STRONG PROMISES REIMBURSEMENTS: Strong Financial Corp. said Thursday it will reimburse mutual fund investors for any losses experienced as a result of its chairman's trading. Richard S. Strong, who founded the company and serves as chairman and CEO, also said in a statement he would be prepared to resign "if appropriate" and is cooperating with investigators. Strong said he is providing information on trades that may have benefited himself and his friends and family to the New York attorney general's office, the Wisconsin Department of Financial Institutions and the Securities and Exchange Commission.

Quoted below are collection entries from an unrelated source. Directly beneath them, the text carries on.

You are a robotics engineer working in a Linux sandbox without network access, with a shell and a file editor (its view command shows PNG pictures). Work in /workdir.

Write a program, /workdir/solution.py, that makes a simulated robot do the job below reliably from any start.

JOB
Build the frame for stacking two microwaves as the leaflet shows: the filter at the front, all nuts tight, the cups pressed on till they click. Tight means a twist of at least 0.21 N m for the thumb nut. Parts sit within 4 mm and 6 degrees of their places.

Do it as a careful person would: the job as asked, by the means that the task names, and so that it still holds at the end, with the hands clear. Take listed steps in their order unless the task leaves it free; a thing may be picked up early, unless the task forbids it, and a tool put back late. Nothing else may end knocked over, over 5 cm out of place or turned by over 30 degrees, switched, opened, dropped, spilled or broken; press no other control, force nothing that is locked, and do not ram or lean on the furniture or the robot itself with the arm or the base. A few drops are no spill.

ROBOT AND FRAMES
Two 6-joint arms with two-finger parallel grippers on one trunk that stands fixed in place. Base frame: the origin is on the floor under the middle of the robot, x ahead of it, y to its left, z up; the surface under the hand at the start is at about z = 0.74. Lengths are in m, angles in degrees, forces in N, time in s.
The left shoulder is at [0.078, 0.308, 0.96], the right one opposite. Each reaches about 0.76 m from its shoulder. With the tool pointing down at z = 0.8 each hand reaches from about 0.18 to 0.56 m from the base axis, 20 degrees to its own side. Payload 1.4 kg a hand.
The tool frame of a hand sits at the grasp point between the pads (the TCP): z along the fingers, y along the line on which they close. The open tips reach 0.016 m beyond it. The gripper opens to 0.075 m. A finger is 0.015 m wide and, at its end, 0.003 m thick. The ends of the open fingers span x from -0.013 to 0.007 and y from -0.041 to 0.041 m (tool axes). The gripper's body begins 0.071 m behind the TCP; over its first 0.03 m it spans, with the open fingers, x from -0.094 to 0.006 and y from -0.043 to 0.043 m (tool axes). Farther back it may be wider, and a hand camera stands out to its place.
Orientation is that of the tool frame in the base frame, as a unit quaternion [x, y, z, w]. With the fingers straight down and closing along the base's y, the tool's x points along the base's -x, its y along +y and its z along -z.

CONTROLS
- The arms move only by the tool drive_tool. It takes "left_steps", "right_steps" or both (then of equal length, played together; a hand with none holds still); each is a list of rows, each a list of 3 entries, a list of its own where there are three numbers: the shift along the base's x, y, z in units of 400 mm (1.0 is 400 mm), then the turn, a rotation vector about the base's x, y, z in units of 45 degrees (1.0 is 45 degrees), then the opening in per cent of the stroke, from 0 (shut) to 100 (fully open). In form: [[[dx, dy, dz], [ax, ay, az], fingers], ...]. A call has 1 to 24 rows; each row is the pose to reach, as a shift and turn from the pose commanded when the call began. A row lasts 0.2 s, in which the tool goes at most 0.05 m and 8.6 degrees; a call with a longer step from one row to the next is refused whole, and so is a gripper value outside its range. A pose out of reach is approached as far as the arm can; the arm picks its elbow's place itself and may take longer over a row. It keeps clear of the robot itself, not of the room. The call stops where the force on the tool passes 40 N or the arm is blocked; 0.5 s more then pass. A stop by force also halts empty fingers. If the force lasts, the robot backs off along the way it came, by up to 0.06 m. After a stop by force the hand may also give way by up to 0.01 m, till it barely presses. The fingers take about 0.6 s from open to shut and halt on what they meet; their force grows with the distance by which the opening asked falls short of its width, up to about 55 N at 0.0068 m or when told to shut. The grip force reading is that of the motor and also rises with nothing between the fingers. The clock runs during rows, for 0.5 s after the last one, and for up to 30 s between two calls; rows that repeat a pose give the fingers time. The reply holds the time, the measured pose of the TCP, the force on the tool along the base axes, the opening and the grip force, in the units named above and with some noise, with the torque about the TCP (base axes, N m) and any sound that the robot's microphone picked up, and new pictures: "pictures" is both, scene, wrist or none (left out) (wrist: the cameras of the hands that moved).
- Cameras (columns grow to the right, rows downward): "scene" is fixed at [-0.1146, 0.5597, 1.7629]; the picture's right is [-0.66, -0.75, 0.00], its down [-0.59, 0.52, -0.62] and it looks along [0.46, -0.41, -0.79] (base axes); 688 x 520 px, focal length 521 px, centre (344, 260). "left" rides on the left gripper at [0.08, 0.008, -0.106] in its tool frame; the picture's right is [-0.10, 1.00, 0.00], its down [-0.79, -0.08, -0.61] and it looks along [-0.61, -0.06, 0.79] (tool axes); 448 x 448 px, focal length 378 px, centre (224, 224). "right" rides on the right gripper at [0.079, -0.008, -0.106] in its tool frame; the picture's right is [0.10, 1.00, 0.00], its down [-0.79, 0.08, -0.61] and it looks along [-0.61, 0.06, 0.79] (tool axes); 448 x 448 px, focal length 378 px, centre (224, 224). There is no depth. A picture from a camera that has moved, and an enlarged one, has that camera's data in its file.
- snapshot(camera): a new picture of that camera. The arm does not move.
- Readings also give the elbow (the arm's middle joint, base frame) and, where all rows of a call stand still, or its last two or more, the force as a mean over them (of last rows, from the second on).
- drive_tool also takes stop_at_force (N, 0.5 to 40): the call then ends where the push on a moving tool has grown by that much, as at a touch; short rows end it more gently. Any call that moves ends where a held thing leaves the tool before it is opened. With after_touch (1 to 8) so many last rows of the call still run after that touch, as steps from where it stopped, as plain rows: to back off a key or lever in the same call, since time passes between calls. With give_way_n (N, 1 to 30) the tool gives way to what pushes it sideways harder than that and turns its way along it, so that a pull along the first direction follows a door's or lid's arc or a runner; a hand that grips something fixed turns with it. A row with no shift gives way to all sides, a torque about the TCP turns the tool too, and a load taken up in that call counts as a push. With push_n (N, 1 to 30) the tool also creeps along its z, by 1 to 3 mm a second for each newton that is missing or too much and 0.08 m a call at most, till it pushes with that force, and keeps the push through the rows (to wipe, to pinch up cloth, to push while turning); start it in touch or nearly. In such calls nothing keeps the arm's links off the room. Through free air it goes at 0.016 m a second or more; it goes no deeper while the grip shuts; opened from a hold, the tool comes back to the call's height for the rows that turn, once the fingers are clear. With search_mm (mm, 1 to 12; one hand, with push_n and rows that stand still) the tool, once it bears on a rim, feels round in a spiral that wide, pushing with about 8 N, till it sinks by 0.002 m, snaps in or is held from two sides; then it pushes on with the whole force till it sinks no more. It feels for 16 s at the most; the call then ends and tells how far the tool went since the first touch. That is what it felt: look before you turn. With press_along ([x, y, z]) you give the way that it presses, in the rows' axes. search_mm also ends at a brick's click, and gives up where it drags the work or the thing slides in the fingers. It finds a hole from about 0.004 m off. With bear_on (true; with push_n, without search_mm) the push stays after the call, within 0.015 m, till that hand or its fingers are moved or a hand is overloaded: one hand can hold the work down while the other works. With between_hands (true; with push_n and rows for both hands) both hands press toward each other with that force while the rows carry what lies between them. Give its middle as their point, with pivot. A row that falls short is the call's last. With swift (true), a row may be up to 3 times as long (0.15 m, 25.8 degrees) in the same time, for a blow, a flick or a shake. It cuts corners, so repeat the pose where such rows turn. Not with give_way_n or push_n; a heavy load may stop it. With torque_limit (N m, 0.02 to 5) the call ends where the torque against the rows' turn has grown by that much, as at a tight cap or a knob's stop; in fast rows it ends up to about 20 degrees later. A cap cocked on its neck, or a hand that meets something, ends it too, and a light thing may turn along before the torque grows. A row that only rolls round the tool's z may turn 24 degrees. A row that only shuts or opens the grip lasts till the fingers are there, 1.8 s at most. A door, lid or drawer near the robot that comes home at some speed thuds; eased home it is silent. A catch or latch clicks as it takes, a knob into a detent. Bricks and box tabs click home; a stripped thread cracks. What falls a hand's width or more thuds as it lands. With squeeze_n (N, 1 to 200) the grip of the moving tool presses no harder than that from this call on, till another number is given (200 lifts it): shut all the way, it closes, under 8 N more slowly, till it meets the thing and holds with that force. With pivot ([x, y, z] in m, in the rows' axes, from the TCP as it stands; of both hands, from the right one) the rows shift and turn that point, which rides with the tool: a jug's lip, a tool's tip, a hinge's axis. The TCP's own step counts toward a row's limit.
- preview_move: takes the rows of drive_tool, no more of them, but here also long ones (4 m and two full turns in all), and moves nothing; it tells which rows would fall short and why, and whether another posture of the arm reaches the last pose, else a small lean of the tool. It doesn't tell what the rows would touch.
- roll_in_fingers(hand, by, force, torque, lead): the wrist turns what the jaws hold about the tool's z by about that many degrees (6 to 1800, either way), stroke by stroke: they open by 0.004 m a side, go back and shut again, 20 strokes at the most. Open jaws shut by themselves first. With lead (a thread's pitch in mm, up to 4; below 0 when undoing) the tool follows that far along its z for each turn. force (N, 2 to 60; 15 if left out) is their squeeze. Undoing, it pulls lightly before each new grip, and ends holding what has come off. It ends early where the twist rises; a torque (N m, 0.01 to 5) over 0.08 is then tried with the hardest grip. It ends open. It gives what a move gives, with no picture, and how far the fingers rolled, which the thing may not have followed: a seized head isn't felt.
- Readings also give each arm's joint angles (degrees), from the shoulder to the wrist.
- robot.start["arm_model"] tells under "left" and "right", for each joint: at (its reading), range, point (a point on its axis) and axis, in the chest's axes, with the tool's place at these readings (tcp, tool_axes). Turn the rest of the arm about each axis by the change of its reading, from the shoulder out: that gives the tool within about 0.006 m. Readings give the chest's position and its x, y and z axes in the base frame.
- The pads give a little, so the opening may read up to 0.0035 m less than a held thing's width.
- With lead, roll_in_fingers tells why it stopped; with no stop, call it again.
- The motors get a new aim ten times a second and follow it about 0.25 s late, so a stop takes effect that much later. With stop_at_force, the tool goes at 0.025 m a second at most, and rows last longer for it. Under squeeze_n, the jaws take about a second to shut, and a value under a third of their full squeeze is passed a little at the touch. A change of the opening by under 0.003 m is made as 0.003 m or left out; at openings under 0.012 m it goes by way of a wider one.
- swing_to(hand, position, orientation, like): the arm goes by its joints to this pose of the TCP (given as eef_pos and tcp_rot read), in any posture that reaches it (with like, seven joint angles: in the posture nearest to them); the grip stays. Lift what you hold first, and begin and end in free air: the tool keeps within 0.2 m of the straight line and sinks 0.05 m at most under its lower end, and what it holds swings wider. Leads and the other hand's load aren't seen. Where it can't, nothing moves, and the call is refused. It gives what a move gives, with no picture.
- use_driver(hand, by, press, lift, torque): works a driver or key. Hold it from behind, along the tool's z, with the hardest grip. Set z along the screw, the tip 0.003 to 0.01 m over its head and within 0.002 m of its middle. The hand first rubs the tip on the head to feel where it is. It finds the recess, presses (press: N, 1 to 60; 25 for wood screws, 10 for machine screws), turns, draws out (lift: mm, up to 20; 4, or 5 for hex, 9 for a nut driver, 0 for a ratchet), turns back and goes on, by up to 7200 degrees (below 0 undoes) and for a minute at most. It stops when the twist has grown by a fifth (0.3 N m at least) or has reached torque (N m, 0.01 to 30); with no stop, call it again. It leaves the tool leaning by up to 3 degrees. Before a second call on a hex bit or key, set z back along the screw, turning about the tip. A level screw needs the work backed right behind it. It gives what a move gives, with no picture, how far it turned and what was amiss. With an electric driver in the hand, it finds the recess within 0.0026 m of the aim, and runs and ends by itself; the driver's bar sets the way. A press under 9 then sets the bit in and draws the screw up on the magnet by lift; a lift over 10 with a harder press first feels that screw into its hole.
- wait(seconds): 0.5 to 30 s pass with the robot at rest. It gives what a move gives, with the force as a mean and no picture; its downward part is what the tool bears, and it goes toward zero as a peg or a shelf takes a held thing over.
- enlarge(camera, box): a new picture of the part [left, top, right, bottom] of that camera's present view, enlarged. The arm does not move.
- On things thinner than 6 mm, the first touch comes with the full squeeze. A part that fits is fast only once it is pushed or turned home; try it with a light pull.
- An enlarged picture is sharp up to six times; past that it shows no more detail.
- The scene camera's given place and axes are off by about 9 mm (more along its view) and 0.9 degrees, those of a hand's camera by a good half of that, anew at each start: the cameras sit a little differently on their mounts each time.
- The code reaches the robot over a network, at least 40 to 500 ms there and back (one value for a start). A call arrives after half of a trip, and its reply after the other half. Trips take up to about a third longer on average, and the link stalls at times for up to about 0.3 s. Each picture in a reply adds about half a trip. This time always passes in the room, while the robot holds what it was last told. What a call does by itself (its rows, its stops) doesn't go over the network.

MASS. FIRES PUTNAM: Massachusetts' pension fund board voted unanimously to withdraw $1.7-billion from state retirement accounts managed by Putnam Investments on Thursday, the same day the company disclosed that federal prosecutors in New York have subpoenaed documents, signaling an apparent widening of the investigation into improper trading of mutual funds. State and federal regulators announced civil actions against Putnam on Tuesday, but this was the first indication of a criminal investigation.
RECORDING INDUSTRY SUES 80: The recording industry filed 80 more federal lawsuits around the country Thursday against computer users it said were illegally sharing music files on the Internet. Those 80 people were among 204 who had been threatened with lawsuits earlier this month by the Recording Industry Association of America. The RIAA said the remaining 124 people had begun settling the claims. The group earlier filed lawsuits against 261 others. It said Thursday it has reached settlements with 156 people, who defense lawyers have said agreed to pay penalties ranging from $2,500 to $7,500 each.
ENRON EX-EXEC ENTERS PLEA: David W. Delainey, a former chief executive of Enron North America, pleaded guilty Thursday to one count of insider trading, acknowledging he was in on a "senior management" scheme to manipulate Enron Corp.'s earnings to meet or exceed Wall Street's expectations. He agreed to cooperate with federal prosecutors in exchange for the plea. His indictment, handed up Wednesday and unsealed Thursday, alleges he sold $4.25-million worth of stock from January 2000 through January 2001 when he knew about internal scams. Delainey agreed to pay $4.25-million to the Justice Department. Separately, he also agreed to pay $3.74-million to the Securities and Exchange Commission. He was freed on his own recognizance.
NO DELAY FOR EBBERS TRIAL: An Oklahoma county judge denied a request by Oklahoma Attorney General Drew Edmondson to delay the state's prosecution of former WorldCom Inc. chief executive Bernard Ebbers for fraud related to the collapse of the bankrupt long distance company. Edmondson wanted to delay the trial until after the securities fraud trial scheduled Feb. 4 of ex-WorldCom chief financial officer Scott Sullivan in federal court in New York. Ebbers is charged with defrauding Oklahoma investors by helping WorldCom misstate $11-billion in revenue and expenses. Ebbers' attorneys argued that, since Ebbers was not on trial in New York, his trial in Oklahoma should not be delayed.
CITIGROUP FINED $1-MILLION: The New York Stock Exchange has fined the brokerage division of Citigroup $1-million for its financial advisers' handling of the accounts of employees of WorldCom Inc. It also issued a censure and a three-month suspension for Michael J. Grace, 48, a former regional branch manager in Atlanta who still works with the firm. Both Citigroup and Grace consented to the action without admitting or denying guilt. The NYSE ordered the fine against Citigroup Global Markets Inc., formerly known as Salomon Smith Barney, for failing to supervise brokers dealing with WorldCom employees.